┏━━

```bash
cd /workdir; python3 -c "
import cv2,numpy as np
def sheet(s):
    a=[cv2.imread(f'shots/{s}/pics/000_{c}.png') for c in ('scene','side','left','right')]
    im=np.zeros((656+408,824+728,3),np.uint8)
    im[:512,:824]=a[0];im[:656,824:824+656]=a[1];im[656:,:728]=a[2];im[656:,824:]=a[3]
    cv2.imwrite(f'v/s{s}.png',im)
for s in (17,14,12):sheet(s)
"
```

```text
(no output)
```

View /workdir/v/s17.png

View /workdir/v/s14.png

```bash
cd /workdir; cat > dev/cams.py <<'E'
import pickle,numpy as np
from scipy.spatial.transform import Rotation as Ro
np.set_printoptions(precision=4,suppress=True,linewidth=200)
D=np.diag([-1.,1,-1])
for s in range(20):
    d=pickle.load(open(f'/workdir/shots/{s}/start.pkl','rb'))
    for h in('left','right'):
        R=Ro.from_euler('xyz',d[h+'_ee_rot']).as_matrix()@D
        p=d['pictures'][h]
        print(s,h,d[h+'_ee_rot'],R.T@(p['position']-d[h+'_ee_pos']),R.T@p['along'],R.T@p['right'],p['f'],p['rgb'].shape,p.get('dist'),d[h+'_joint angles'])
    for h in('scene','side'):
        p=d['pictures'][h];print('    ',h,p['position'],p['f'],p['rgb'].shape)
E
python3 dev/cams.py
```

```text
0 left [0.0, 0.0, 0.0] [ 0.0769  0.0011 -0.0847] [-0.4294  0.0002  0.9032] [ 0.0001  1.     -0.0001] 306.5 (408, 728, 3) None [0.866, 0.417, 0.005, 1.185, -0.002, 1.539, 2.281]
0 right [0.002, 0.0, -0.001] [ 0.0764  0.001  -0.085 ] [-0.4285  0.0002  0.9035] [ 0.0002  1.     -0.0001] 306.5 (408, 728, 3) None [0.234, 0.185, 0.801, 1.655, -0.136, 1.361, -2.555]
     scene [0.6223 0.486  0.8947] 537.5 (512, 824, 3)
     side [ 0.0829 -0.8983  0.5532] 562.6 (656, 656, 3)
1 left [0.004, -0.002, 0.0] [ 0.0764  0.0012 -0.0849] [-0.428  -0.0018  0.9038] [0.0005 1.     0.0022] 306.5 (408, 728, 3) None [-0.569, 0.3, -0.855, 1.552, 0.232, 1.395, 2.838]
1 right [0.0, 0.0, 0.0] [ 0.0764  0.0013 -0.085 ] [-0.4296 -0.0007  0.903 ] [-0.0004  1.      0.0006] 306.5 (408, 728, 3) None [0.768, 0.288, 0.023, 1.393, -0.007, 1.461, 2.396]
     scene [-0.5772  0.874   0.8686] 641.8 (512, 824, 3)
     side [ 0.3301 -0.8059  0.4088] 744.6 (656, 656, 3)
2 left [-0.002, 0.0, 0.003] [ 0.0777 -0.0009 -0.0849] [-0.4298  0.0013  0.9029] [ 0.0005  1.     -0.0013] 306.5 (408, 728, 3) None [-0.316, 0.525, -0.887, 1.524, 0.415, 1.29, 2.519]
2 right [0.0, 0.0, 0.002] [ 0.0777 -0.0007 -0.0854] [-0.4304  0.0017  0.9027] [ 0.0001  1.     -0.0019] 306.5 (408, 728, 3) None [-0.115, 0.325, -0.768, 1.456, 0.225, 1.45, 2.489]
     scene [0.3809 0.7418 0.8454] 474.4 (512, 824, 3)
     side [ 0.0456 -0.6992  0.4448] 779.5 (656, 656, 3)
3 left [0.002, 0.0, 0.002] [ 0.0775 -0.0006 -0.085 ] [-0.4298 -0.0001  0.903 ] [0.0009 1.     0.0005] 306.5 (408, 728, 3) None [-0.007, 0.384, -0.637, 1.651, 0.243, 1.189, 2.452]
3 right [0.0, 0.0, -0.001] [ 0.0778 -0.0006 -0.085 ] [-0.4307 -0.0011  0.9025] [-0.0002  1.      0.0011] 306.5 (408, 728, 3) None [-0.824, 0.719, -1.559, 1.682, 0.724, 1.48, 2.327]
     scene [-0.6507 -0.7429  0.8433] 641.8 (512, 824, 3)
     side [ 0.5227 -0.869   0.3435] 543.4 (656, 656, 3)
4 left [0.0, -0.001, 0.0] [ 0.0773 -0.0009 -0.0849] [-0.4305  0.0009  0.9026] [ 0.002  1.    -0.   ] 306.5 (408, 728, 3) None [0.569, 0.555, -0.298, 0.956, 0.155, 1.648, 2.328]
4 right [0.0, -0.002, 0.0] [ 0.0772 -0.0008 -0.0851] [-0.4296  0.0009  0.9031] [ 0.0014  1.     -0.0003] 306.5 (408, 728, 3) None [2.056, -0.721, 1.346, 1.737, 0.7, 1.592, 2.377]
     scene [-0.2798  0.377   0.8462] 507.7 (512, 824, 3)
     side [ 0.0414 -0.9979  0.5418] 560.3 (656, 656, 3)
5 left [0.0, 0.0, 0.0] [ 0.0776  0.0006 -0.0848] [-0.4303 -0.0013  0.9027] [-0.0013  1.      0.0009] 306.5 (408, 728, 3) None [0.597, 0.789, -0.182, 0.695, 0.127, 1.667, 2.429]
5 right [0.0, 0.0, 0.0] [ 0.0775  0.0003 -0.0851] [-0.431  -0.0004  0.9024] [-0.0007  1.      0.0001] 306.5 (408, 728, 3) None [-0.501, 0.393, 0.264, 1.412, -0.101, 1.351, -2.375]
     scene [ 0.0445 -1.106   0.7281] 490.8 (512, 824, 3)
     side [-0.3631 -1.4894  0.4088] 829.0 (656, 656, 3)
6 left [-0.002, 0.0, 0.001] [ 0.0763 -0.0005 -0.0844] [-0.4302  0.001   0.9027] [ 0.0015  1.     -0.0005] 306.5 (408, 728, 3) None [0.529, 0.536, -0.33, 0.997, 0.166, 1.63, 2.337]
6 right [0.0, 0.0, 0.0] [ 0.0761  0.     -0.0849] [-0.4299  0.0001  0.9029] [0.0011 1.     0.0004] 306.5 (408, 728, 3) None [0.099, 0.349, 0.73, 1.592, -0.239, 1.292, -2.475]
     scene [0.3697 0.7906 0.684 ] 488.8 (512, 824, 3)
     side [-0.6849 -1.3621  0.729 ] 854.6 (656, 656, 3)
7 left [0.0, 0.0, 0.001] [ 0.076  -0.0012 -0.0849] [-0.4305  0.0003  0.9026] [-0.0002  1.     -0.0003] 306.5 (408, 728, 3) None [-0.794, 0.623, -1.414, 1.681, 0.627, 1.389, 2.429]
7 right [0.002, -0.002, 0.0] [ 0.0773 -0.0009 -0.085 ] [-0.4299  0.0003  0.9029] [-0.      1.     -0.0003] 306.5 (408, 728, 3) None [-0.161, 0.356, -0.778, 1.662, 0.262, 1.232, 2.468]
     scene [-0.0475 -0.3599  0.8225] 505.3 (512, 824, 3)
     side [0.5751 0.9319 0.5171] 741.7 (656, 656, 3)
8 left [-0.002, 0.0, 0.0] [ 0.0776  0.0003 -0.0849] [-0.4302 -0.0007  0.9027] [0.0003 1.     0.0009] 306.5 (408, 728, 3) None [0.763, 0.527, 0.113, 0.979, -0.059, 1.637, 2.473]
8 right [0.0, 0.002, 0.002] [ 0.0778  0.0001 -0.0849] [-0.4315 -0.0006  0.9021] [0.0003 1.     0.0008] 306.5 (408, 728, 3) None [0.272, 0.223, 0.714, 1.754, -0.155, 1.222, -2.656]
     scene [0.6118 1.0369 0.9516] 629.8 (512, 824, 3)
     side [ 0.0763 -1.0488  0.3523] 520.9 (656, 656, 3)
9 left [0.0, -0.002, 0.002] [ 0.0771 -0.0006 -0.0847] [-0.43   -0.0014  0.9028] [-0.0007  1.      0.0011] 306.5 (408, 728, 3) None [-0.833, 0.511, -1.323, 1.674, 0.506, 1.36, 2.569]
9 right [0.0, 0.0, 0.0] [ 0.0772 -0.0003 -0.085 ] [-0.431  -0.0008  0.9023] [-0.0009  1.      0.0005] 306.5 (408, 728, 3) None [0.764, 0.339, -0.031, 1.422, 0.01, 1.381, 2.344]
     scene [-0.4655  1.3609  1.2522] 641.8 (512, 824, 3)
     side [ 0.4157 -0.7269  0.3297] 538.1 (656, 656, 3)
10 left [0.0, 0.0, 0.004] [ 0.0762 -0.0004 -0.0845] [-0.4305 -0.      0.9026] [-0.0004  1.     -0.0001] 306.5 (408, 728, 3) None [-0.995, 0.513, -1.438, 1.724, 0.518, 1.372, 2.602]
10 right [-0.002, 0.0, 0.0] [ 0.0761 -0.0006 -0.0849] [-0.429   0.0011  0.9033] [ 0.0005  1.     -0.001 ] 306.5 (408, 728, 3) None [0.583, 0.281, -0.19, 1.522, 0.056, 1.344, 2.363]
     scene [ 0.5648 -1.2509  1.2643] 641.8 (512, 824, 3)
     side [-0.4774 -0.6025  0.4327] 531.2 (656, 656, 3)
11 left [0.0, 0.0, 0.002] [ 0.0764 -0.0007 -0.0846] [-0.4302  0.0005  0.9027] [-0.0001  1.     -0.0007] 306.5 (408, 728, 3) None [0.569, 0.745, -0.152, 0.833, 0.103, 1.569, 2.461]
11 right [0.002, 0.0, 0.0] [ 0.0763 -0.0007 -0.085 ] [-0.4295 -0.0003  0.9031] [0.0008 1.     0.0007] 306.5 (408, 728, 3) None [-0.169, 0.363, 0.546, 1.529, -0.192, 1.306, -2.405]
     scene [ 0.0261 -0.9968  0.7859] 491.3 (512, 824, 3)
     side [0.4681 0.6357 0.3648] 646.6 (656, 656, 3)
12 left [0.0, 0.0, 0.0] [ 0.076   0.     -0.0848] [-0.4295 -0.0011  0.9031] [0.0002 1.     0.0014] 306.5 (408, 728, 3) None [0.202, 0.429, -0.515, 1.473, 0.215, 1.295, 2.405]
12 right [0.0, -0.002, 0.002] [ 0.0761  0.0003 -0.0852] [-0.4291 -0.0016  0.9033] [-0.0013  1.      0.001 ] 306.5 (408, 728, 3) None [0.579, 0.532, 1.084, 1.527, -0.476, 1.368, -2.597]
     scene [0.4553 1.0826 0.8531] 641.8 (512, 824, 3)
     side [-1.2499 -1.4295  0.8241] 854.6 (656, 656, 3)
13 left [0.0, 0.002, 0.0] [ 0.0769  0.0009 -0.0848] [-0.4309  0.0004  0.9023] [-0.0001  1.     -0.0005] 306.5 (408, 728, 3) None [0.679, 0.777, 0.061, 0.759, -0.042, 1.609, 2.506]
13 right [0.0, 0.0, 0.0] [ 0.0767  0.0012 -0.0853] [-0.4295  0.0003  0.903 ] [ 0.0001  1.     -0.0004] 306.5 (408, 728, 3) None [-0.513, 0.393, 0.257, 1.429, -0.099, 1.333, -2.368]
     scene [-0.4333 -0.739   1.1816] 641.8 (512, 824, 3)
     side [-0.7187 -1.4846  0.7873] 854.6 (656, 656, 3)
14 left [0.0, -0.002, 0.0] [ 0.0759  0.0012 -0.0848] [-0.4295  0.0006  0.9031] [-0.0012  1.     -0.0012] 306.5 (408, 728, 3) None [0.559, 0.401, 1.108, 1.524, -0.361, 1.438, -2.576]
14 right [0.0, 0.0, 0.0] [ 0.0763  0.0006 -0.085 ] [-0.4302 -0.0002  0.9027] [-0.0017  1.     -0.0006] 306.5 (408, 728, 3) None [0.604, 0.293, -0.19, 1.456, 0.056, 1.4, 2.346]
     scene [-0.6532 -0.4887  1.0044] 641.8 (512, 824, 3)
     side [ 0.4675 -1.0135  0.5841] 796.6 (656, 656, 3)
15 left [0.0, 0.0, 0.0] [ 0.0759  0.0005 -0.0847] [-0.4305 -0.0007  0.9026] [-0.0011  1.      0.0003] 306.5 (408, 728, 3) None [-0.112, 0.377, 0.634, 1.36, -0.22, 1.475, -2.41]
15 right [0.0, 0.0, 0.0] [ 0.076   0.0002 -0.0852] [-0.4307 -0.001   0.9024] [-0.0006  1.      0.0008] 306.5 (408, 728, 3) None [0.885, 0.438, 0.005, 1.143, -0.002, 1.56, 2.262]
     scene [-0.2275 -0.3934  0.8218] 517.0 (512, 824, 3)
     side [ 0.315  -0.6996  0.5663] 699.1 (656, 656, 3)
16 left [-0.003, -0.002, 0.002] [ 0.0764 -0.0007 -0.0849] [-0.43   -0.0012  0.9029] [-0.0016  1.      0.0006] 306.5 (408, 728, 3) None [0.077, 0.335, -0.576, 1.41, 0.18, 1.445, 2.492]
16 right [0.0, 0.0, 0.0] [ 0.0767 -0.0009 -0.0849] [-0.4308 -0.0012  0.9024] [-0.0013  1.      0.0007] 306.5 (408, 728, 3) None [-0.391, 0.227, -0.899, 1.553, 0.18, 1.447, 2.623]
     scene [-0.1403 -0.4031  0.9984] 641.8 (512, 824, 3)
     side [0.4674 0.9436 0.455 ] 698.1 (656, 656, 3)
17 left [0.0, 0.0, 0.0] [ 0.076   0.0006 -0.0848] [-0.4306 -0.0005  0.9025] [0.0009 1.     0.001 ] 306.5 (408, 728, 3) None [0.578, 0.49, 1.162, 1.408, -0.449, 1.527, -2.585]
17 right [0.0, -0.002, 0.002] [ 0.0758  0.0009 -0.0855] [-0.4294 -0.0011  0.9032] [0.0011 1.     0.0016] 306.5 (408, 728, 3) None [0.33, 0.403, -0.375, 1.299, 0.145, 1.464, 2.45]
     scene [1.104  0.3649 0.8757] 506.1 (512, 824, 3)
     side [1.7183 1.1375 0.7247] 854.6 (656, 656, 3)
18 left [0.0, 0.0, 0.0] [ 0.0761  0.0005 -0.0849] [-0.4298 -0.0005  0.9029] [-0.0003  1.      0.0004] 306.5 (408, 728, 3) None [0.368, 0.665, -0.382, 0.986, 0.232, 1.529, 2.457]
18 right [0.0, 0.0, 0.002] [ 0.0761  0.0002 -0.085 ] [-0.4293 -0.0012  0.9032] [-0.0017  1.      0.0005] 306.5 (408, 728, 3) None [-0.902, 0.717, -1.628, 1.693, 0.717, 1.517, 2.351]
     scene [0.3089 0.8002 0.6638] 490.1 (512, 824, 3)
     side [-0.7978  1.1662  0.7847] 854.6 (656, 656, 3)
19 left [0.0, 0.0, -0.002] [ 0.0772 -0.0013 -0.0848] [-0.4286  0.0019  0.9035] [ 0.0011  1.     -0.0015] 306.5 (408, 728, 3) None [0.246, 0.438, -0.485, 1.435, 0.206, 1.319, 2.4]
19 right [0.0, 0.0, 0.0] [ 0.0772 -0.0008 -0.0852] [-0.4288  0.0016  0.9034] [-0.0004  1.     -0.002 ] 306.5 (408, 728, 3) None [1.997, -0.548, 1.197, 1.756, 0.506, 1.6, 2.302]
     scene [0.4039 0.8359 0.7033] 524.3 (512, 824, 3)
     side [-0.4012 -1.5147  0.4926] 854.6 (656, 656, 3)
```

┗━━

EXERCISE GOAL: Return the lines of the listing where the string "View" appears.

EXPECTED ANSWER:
View /workdir/v/s17.png
View /workdir/v/s14.png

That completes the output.